Information Notice No. 91-50: A Review of Water Hammer Events after 1985
UNITED STATES
NUCLEAR REGULATORY COMMISSION
OFFICE OF NUCLEAR REACTOR REGULATION
WASHINGTON, D.C. 20555
August 20, 1991
Information Notice No. 91-50: A REVIEW OF WATER HAMMER EVENTS
AFTER 1985
Addressees:
All holders of operating licenses or construction permits for nuclear power
reactors.
Purpose:
This information notice is intended to alert addressees to a U.S. Nuclear
Regulatory Commission (NRC) evaluation of water hammer events between
January 1986 and March 1990. It is expected that recipients will review the
information for applicability to their facilities and consider actions, as
appropriate, to avoid similar problems. However, suggestions contained in
this information notice do not constitute NRC requirements; therefore, no
specific action or written response is required.
Background:
The NRC originally addressed water hammer in Unresolved Safety Issue (USI)

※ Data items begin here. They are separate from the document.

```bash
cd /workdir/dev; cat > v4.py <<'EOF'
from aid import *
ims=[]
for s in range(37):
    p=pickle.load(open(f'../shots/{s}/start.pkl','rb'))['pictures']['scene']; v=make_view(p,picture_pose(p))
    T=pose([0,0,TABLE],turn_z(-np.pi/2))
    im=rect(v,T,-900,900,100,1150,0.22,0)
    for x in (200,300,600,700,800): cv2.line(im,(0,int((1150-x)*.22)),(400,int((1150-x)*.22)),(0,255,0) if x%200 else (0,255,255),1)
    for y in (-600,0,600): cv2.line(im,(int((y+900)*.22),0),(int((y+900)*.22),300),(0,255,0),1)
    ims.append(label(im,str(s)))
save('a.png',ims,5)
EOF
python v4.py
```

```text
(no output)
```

A-1, reviewing 148 reported events from 1969 to 1980. The NRC considered
this USI resolved with the issuance of "Evaluation of Water Hammer
Occurrence in Nuclear Power Plants," NUREG-0927, Revision 1, in March 1984.
The NRC concluded that cost-benefit considerations did not support new
requirements to reduce the number of water hammer events. However, the NRC
included guidelines on measures to prevent and reduce water hammer.
After the event at the San Onofre Nuclear Generating Station, Unit 1, in
November 1985, the NRC reassessed the occurrence of water hammer, reviewing
40 events from 1981 to 1985. In the reassessment, the NRC confirmed the
original conclusions that new or additional requirements to reduce the
number of water hammer events were not cost-effective. The frequency of
water hammer events had decreased significantly since the initial review.
The NRC identified no new causal mechanisms for water hammer.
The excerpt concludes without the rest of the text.